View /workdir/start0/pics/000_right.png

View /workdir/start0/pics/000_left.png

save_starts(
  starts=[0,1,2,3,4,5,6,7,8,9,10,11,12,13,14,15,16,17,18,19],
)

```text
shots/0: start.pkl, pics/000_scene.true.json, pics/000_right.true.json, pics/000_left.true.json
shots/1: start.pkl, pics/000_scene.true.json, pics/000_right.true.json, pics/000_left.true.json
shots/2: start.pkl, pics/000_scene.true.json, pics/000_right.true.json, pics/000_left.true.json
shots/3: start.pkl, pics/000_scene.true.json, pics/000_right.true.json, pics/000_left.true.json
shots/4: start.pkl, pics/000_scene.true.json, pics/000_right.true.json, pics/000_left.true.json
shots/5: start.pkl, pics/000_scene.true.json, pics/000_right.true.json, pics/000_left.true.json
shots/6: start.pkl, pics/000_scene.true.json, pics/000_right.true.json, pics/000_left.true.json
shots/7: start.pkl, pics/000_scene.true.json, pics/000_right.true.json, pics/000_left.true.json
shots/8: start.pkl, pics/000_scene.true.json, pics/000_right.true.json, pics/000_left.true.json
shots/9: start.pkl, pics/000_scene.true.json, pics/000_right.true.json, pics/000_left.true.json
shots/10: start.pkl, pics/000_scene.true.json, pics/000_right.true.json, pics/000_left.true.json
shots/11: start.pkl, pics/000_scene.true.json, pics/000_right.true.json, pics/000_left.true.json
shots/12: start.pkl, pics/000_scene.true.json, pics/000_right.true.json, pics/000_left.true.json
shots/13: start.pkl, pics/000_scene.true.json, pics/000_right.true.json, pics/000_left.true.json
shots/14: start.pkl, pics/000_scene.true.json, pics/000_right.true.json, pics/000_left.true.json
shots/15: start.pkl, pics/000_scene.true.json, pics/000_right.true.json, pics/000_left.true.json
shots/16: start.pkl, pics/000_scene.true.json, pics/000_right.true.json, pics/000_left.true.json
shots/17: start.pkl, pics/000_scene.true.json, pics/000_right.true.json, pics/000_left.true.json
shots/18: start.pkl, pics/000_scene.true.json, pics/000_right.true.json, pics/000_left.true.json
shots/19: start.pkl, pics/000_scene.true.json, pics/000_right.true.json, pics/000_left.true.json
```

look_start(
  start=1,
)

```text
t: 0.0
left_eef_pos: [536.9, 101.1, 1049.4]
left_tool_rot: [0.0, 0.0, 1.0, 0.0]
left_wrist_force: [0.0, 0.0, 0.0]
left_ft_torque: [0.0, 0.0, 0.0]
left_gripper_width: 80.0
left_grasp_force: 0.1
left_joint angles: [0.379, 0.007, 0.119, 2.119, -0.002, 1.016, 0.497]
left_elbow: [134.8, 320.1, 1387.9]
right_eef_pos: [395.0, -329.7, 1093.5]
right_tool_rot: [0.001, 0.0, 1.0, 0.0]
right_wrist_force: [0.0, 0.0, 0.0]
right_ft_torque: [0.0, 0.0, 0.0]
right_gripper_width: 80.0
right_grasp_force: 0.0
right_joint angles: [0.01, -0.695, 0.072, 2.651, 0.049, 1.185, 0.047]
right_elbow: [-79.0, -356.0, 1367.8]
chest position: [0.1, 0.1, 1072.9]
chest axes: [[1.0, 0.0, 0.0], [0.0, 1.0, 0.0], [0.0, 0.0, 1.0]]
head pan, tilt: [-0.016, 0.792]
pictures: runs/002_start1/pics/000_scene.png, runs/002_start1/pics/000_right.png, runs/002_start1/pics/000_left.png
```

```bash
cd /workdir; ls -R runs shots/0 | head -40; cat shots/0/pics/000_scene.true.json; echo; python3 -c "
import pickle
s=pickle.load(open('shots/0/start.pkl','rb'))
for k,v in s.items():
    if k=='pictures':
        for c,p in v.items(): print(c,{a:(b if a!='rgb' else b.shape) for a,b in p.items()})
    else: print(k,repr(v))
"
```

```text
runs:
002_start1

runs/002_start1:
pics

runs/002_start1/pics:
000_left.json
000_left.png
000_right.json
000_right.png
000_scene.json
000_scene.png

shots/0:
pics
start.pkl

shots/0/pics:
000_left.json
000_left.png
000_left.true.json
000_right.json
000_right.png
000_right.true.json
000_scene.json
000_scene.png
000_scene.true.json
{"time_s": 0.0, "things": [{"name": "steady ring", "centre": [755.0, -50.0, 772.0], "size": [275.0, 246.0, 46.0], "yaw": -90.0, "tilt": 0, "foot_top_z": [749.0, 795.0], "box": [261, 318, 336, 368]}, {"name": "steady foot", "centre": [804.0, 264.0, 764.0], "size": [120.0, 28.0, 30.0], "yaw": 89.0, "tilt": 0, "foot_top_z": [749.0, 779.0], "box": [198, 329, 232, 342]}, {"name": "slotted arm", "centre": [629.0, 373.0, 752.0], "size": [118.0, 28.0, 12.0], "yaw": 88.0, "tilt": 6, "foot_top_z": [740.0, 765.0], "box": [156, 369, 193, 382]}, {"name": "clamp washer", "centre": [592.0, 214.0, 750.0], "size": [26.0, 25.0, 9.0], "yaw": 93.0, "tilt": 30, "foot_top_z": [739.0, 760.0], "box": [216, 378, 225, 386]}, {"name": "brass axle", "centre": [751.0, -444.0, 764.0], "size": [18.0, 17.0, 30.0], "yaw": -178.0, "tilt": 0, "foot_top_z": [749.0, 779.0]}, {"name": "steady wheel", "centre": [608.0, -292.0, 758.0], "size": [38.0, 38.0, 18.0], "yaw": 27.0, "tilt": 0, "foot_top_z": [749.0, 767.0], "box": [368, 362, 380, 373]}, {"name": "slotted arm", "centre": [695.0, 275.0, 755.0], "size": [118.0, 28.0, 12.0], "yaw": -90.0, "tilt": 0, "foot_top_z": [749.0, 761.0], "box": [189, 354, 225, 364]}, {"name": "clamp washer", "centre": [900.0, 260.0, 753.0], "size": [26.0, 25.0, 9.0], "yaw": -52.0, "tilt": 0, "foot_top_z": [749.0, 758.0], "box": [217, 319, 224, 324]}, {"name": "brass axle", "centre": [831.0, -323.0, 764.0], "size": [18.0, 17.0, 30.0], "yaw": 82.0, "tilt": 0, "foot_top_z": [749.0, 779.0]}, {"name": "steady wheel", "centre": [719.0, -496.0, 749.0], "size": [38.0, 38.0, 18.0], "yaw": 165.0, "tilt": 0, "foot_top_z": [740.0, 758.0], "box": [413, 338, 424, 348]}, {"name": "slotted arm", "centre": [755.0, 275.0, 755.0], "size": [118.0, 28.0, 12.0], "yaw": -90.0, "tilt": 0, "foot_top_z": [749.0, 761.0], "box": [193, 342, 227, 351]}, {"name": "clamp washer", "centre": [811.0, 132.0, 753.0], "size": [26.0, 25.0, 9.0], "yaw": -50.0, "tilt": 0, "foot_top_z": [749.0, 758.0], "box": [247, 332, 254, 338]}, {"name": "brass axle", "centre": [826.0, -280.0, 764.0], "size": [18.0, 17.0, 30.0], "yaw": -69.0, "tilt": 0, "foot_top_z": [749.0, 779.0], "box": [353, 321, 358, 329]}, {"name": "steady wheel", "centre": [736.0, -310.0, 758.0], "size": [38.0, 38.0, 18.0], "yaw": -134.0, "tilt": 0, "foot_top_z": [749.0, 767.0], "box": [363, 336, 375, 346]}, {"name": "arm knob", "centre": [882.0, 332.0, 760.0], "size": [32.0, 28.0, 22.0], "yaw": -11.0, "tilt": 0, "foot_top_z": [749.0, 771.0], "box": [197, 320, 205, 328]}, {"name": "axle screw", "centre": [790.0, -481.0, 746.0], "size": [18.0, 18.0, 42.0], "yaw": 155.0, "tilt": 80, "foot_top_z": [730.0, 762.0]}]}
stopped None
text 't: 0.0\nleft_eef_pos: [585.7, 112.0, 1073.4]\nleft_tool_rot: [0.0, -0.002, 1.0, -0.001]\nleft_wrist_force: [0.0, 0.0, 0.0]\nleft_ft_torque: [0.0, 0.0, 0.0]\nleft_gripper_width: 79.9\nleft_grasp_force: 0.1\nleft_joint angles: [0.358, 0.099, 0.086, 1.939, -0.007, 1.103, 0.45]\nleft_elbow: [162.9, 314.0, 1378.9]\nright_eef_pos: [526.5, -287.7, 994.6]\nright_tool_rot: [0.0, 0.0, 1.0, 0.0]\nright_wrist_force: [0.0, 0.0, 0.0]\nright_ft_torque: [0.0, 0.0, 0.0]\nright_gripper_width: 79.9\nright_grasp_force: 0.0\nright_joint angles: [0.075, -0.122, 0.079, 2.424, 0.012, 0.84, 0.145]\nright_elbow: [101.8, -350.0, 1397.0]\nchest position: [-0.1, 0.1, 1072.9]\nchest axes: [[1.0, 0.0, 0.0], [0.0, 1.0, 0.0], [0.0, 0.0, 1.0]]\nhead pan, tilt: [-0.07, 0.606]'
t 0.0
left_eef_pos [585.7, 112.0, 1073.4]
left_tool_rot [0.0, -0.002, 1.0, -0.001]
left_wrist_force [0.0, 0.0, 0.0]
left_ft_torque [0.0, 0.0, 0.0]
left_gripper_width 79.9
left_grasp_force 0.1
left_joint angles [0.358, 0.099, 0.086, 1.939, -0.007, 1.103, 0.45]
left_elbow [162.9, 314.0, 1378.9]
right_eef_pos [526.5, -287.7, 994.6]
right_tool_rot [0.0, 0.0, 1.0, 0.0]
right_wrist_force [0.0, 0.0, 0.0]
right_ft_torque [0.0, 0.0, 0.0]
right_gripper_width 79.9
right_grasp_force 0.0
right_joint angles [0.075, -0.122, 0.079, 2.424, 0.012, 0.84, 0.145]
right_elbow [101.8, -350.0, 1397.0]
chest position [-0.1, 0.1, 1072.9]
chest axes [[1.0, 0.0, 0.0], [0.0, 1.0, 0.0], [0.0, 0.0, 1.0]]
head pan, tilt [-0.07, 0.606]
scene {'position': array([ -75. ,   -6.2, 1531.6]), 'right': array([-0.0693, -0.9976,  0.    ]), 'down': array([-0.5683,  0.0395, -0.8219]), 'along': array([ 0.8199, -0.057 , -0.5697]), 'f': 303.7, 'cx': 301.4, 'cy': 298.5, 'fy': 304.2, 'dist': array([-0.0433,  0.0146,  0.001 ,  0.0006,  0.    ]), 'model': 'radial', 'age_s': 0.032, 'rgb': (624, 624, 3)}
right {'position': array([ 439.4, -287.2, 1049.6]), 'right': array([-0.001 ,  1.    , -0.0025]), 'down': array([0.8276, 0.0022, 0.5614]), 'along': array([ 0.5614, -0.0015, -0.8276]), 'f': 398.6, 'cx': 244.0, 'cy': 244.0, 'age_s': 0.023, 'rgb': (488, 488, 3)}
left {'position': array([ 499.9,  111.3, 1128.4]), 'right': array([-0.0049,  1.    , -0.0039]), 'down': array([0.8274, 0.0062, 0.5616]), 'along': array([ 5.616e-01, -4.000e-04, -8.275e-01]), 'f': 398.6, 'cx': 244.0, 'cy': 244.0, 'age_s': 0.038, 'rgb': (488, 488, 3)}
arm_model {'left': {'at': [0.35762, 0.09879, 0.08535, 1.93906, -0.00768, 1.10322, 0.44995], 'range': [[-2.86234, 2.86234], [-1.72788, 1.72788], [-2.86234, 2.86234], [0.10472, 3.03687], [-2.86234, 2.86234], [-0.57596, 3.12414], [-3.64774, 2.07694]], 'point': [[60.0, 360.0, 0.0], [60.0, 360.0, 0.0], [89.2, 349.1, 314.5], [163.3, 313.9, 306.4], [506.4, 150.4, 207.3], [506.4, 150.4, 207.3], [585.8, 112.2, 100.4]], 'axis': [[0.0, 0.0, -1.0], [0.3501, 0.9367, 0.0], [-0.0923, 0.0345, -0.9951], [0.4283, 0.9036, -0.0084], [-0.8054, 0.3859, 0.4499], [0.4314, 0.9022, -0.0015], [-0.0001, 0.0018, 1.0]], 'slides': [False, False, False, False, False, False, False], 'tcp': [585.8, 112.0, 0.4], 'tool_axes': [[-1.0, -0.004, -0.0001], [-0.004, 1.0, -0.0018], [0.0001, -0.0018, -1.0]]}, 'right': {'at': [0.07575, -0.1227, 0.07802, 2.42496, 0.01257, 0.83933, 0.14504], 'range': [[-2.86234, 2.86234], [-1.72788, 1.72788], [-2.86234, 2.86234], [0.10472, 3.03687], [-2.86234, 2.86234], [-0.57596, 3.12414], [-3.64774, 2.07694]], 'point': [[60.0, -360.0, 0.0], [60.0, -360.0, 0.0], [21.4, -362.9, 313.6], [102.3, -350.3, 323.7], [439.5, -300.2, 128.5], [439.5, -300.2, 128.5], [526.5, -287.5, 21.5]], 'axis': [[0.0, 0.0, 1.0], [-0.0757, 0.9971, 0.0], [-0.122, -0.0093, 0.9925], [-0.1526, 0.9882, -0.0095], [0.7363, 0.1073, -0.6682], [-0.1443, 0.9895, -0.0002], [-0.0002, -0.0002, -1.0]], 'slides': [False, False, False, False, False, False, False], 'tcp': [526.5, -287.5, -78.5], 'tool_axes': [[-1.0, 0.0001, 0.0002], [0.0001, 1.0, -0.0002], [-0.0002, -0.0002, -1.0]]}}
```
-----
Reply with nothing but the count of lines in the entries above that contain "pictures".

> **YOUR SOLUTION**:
2